Something out of the ordinary had been going on. There was nothing tangible: a dozen tiny little incidents that nobody could explain, completely unrelated to each other, except that they did not fit any reasonable pattern of normal occurrence.
They had been nebulous things, at first: the theft of a commercial codebook reported from a San Francisco office; scattered unexplained radar pickups fanning across the midwest over six months time, without identification of target; the hijacking of a thermite truck on the New York-Chicago Expressway, followed a week later by six simultaneous thermite fires in a pattern over a hundred mile area, photographed by chanc
e by a passing jet liner; the disappearance, under questionable circumstances, of several dozen men in key scientific and government posts . . . .
No pattern, no relevance to the occurrences, but something was going on. The presence of any imponderable in the delicate social and economic machinery of the country under the Vanner-Elling eco-government was not tolerable. The balance of power between the Federation Americas in the West and the Sino-Soviet bloc in the East was far too treacherous to permit unexplained incidents to remain long unexplained. That balance had teetered once, in 1965, and the world still bore the scars of that brief, bitter war.
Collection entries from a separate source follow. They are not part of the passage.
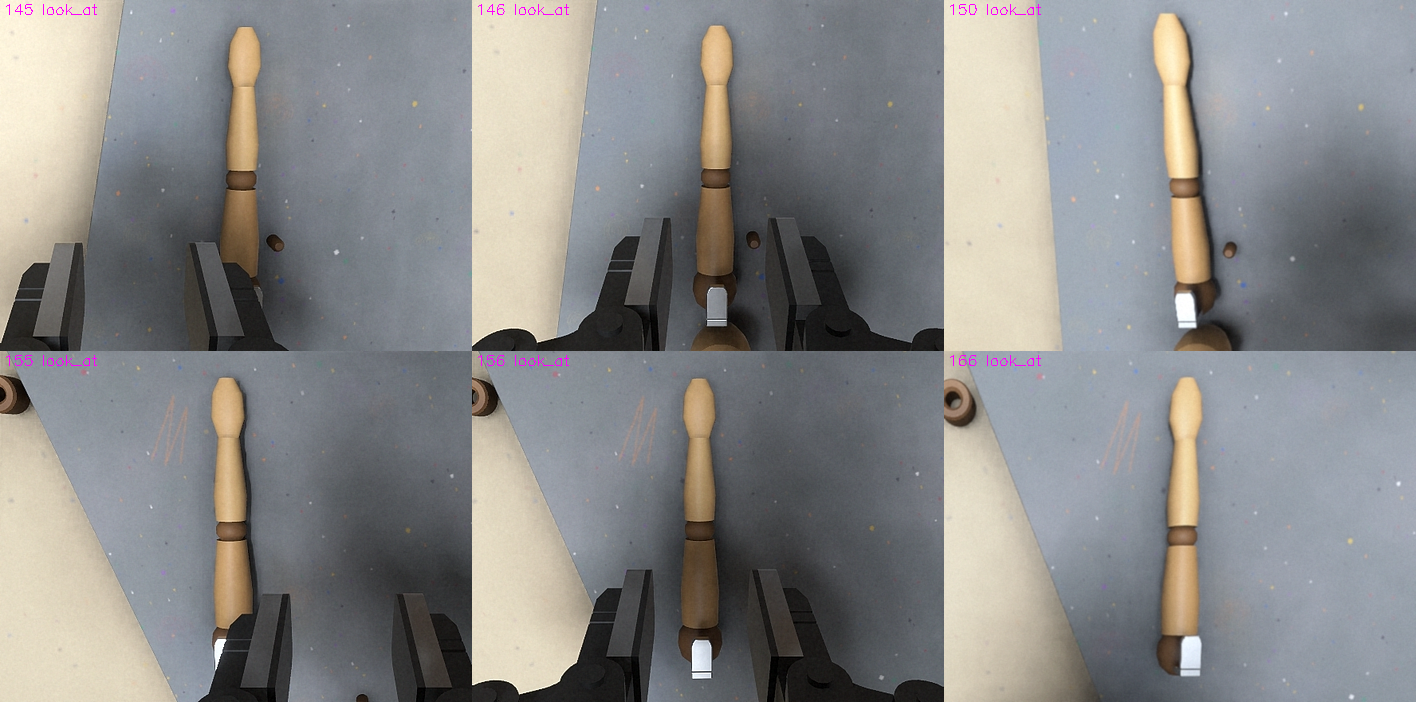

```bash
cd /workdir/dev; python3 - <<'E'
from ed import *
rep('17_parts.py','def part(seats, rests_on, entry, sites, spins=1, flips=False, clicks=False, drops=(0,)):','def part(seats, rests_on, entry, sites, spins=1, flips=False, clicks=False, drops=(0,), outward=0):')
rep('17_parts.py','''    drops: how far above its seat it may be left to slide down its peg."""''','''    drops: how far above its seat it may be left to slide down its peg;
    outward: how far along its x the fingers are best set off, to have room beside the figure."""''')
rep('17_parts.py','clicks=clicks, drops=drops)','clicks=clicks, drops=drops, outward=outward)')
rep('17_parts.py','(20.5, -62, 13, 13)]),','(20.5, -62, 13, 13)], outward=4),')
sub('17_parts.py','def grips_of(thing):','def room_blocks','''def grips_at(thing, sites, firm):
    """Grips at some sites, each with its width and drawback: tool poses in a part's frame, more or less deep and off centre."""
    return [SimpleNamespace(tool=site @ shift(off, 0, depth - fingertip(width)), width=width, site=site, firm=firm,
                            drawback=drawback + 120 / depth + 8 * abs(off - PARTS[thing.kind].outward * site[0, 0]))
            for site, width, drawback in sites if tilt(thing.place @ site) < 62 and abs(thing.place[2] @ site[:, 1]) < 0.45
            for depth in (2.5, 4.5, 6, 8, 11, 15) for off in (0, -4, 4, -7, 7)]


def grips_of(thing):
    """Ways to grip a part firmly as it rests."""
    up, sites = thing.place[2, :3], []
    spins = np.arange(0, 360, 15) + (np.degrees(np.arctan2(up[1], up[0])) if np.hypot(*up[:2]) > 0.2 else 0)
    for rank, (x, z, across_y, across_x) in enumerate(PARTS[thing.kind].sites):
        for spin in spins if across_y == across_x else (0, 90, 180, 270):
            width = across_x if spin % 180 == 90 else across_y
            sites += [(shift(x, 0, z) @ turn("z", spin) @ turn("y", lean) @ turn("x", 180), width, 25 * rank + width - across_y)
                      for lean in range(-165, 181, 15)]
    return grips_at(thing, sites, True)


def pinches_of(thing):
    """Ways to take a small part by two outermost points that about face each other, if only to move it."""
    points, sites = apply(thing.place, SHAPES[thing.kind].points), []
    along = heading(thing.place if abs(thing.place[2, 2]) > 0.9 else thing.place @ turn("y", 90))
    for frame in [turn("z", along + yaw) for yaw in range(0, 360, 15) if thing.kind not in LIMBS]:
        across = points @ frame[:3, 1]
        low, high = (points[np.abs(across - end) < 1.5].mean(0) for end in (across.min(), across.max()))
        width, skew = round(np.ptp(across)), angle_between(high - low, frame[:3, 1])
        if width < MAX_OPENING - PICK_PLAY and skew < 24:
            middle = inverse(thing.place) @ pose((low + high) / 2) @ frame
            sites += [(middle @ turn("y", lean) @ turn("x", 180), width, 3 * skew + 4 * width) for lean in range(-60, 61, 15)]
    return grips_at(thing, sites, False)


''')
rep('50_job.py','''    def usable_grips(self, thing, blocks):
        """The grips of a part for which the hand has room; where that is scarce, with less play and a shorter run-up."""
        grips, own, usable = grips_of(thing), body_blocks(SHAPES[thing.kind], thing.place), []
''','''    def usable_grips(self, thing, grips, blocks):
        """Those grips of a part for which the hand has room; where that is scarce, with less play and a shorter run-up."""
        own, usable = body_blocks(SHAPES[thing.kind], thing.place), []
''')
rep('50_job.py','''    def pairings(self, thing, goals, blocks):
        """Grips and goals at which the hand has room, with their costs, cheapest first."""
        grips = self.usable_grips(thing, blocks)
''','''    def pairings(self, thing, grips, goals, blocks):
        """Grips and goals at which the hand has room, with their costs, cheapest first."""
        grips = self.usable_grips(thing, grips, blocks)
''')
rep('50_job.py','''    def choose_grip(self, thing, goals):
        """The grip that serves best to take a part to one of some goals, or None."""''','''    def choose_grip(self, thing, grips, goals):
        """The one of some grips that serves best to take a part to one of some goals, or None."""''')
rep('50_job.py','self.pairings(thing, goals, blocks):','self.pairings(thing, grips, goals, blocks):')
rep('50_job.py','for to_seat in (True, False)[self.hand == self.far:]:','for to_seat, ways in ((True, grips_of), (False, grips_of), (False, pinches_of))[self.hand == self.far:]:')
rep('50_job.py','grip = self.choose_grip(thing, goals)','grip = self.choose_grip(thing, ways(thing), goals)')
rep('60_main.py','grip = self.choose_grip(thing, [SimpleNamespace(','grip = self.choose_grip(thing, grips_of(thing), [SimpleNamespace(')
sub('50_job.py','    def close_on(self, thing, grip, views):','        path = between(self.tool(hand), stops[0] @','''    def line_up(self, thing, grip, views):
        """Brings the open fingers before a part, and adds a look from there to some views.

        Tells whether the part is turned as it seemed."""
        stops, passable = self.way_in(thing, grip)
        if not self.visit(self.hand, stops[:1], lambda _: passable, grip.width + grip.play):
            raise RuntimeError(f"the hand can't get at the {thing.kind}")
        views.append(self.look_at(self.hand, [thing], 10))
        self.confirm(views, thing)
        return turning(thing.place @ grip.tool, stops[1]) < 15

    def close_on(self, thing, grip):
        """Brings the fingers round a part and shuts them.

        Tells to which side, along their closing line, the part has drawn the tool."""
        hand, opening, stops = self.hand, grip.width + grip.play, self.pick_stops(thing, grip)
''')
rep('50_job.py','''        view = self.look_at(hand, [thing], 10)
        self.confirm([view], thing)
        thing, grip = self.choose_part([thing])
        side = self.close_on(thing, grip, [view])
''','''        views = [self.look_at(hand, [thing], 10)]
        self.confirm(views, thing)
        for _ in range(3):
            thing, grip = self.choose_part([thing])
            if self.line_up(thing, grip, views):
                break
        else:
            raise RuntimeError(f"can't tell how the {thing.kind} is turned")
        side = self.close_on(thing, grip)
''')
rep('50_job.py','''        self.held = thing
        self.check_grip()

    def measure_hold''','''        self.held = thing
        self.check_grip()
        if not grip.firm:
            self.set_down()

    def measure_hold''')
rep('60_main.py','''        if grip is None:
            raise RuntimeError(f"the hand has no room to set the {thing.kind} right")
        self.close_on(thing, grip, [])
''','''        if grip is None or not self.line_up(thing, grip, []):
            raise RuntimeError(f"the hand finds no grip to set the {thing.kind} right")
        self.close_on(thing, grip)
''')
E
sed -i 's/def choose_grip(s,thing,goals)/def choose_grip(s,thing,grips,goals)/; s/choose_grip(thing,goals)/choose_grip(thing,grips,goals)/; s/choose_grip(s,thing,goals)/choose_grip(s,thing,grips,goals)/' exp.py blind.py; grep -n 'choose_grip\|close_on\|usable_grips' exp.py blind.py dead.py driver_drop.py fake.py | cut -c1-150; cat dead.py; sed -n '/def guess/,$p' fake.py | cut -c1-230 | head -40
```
After the violent economic crash that had engulfed the world in 1995, a different sort of balance had been forged, but still the balance was there.
It was clear that whatever was behind the occurrences had to be discovered. Project Frisco, under Julian Bahr’s diligent direction, had thrown the entire striking power of the DIA into a swift, silent search for a pattern behind the occurrences. And Project Frisco, until now, had failed.
For eleven months they had run up against a blank wall. A thousand leads traced down, led nowhere. A thousand blind alleys were carefully explored. No clue to the enemy’s intentions, nor even to the enemy’s identity. Only the constantly growing conviction that somewhere in the pattern, there was an enemy . . . .
And now, Wildwood. For the first time, a chink in the armor, a possible break . . . .
And John McEwen was afraid to go on.
“Listen to me, Mac,” Bahr said. “This is the time to move in, not the time to sit on the fence and worry. We’ve got something here at last that we can get our hands on. This major . . . .”
Weakly, McEwen shook his head. “The DIA has its limits, Julian. An atomic theft . . . this is out of our hands.”